From the etymology, obviously.
Also IIRC Judeo-Spanish doesn't have these mergers, i.e. never lost the
voiced fricatives/affricates. You could also compare with
Portuguese/French/Italian.
At 13:54 26.11.2002 -0300, Pablo David Flores wrote:
>Maybe the distinction was lost later and there were
>/x/ and /G/ for a while;
Hardly, since then /Z/ would have merged with [G] /g/, and you'd get
_fuejo_ rather than _fuego_.
IIRC I read explicitly somewhere that the sequence was Z > S > x.

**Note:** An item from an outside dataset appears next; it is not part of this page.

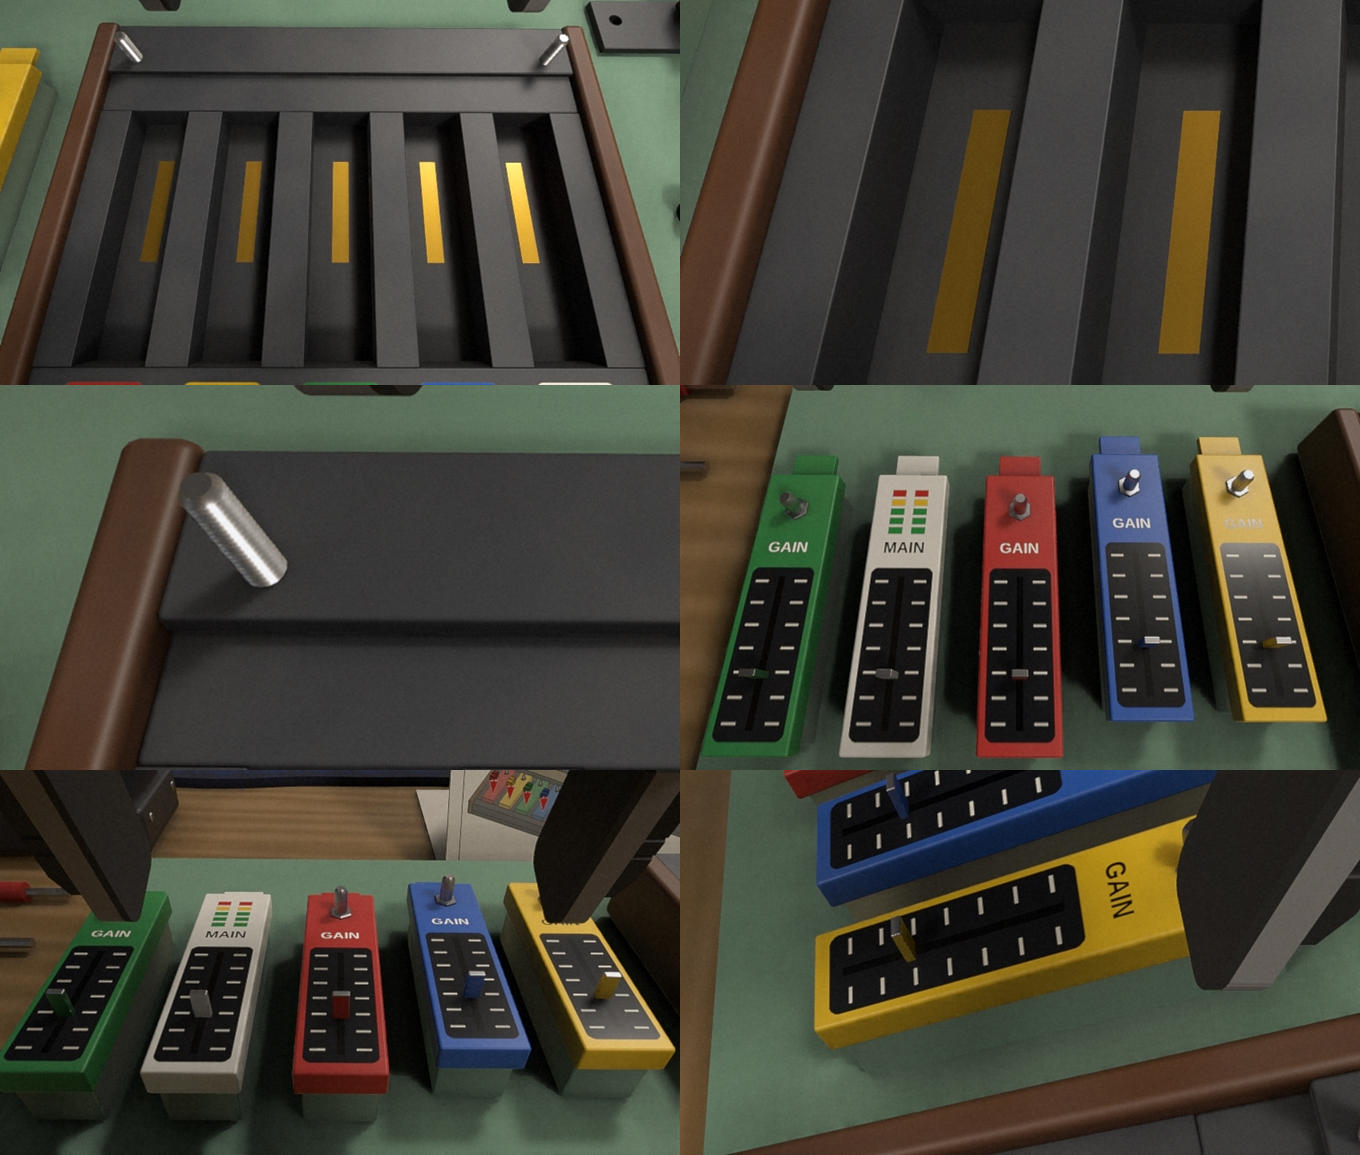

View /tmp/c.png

BTW you might want to check out
Author: Entwistle, William J.
Title: The Spanish language together with Portuguese, Catalan and Basque
Edition: 2. ed.
Published: London
Year: 1962, pr. 1965
Description: 367 s.
Series: The great languages
/ B.Philip Jonsson B^)>
--
mailto:melrochX@melroch.net (delete X!)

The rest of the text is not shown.